Anschließend stellte er die möglichen Finanzierungswege vor. Ganz klare Aussage von Rätz: „Kann man nicht bezahlen heißt: will man nicht bezahlen.“ Es gibt also das „Ulmer Modell“, die Wertschöpfungsabgabe (eine Steuer nur auf Unternehmensgewinne), eine zweckgebundene Abgabe (ähnlich der Ökosteuer), ein Umsatzsteuermodell, eine Ressourcensteuer, eine Finanzierung aus dem Sozialetat und eine zusätzliche Steuer auf Kapitalerträge und Dividenden. Keine davon ist bis zum Ende durchgerechnet, bei den Grundüberlegungen gäbe „es zu viele unwägbare Faktoren“, so Rätz. Ich gebe zu, dass ich in der Phase ein wenig unaufmerksam war, weil ich da noch über die Wertschöpfungsabgabe nachdachte, die de facto bedeuten würde, dass die Unternehmen und unternehmerisch tätigen Bürger auf jeden Fall in Deutschland festgehalten werden müssten. Ein Projekt, das nach 40jähriger Testphase im Jahr 1990 im Osten Deutschlands erfolglos beendet wurde.

Wichtig war dann noch der Hinweis, dass man einen Einstieg ins BGE dadurch hinbekommt, indem man die HartzIV-Gesetzgebung ändert und die Zumutbarkeit zur Arbeitsaufnahme streicht.

Zum Abschluss gab es eine kleine Aufzählung, wer denn vom BGE profitieren würde. Diese Aufzählung gebe ich kommentarlos wieder: Erwerbs-/ Einkommenslose, Beschäftigte in unangenehmen Jobs, Frauen, von „Ernährern“ Abhängige, Kreative und Menschen im Süden.

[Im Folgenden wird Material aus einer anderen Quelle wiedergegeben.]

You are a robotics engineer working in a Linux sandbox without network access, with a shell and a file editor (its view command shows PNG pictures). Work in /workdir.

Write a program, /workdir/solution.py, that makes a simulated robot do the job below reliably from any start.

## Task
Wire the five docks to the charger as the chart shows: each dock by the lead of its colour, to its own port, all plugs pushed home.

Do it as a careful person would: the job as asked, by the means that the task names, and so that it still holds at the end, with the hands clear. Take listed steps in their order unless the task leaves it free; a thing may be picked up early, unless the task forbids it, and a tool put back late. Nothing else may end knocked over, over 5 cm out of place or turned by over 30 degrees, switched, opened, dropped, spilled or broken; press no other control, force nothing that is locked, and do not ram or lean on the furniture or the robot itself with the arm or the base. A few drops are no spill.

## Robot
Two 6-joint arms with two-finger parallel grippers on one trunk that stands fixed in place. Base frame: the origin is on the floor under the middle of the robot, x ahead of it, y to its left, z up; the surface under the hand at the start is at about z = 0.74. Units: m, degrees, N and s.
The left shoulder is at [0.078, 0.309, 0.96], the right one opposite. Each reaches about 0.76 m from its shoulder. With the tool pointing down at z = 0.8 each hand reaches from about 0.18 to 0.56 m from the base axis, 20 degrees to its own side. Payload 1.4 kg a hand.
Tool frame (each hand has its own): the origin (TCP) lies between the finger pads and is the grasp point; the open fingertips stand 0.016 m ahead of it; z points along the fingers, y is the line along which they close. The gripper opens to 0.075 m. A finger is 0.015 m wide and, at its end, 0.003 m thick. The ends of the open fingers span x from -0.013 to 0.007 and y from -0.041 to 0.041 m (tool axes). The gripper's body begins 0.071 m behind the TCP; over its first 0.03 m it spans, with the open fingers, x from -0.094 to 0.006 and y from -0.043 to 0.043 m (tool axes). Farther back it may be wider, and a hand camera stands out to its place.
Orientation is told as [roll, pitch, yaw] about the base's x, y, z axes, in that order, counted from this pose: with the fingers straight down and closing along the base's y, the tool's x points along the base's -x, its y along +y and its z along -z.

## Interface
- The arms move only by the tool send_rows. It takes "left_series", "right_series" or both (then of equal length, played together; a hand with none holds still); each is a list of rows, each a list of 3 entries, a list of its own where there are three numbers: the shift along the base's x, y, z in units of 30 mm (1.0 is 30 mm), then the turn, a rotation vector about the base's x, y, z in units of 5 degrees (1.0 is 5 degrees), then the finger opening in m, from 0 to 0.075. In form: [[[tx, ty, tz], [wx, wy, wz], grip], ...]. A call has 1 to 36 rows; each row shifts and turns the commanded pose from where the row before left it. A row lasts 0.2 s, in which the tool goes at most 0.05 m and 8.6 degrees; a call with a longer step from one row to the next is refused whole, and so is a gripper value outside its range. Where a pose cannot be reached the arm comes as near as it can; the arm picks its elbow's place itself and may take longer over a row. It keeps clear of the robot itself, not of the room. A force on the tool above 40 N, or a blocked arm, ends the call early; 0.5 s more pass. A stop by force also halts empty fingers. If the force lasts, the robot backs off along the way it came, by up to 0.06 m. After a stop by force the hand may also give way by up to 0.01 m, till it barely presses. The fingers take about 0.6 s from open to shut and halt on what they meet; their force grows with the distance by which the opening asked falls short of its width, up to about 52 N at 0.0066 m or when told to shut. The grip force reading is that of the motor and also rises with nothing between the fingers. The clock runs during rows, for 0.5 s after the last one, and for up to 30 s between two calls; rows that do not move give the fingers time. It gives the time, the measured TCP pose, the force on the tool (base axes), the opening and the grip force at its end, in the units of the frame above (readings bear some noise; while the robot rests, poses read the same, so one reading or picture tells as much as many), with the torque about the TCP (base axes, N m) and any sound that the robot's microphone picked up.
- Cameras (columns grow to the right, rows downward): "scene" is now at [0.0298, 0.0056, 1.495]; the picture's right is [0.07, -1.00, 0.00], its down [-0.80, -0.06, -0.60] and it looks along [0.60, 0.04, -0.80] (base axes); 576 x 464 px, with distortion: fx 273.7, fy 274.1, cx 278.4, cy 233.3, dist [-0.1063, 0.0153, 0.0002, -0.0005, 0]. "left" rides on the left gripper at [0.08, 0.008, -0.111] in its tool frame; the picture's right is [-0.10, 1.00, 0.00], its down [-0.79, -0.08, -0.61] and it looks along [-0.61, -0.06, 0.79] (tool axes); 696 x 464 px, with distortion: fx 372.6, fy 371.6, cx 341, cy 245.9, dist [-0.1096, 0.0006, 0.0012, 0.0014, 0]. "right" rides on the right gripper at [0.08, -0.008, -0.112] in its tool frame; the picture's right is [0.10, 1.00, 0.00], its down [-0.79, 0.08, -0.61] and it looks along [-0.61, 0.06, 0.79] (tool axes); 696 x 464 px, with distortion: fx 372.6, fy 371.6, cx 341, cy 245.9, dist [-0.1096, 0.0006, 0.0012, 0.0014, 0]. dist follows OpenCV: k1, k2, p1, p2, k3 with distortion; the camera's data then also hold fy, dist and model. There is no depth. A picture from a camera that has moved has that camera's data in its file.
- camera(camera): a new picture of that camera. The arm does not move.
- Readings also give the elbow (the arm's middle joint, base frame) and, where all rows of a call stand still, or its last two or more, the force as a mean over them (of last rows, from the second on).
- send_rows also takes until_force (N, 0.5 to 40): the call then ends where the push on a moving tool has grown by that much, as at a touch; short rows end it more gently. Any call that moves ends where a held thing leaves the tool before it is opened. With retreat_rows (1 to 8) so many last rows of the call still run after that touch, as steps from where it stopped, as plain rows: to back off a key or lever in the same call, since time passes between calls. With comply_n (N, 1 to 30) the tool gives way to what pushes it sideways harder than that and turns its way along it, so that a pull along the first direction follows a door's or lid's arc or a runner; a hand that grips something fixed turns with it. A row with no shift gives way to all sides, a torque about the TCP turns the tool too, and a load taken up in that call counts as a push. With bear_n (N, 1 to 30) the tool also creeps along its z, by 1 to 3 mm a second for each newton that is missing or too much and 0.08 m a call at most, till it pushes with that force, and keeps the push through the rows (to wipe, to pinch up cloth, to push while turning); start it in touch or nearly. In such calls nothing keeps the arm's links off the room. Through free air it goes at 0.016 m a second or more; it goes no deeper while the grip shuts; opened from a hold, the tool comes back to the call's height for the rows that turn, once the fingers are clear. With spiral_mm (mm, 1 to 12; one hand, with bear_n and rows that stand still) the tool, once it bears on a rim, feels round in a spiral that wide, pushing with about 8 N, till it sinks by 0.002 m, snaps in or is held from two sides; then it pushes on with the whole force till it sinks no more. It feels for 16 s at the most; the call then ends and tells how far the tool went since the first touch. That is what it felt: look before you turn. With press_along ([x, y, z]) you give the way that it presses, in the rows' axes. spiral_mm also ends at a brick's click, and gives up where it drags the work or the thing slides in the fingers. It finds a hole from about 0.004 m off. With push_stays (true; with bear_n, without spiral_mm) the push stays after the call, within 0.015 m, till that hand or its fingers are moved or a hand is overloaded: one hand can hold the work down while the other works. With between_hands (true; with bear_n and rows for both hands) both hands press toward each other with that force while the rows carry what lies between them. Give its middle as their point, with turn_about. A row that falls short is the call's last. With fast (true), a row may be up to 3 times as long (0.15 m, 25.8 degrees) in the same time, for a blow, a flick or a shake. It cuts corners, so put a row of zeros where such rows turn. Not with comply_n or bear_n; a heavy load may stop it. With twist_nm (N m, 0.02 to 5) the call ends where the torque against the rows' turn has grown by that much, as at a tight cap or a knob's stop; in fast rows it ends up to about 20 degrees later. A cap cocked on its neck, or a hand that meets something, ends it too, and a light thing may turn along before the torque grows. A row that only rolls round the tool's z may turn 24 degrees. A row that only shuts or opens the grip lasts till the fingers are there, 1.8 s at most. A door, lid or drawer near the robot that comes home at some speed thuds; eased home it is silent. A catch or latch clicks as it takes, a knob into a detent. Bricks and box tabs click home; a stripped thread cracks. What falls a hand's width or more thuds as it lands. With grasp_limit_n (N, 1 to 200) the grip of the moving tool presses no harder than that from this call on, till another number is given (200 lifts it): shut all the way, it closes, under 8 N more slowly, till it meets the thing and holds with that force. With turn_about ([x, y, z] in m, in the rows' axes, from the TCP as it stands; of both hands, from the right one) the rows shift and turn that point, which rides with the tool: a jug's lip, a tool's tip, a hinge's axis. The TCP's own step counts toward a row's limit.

Dazu mag sich jeder denken, was er will und die eigenen Schlüsse ziehen.

Einen wichtige Satz von Werner Rätz möchte ich abschließend zitieren: „Wir wollen gesellschaftliche Teilhabe, weil wir gemeinsam Gesellschaft gestalten wollen.“ Na denn, Pirat!

Fazit der Veranstaltung aus meiner Sicht war, dass der Vortrag sicher keinen BGE-Gegner überzeugen konnte. BGE-Befürworter werden sich bestätigt fühlen können. Die wirklich wichtige Frage der Finanzierbarkeit nahm einen zu kleinen Raum ein und konnte nicht zufriedenstellend beantwortet werden. Aussagekräftig, dass auch der Referent nicht an eine Einführung des BGE in absehbarer Zeit glaubt.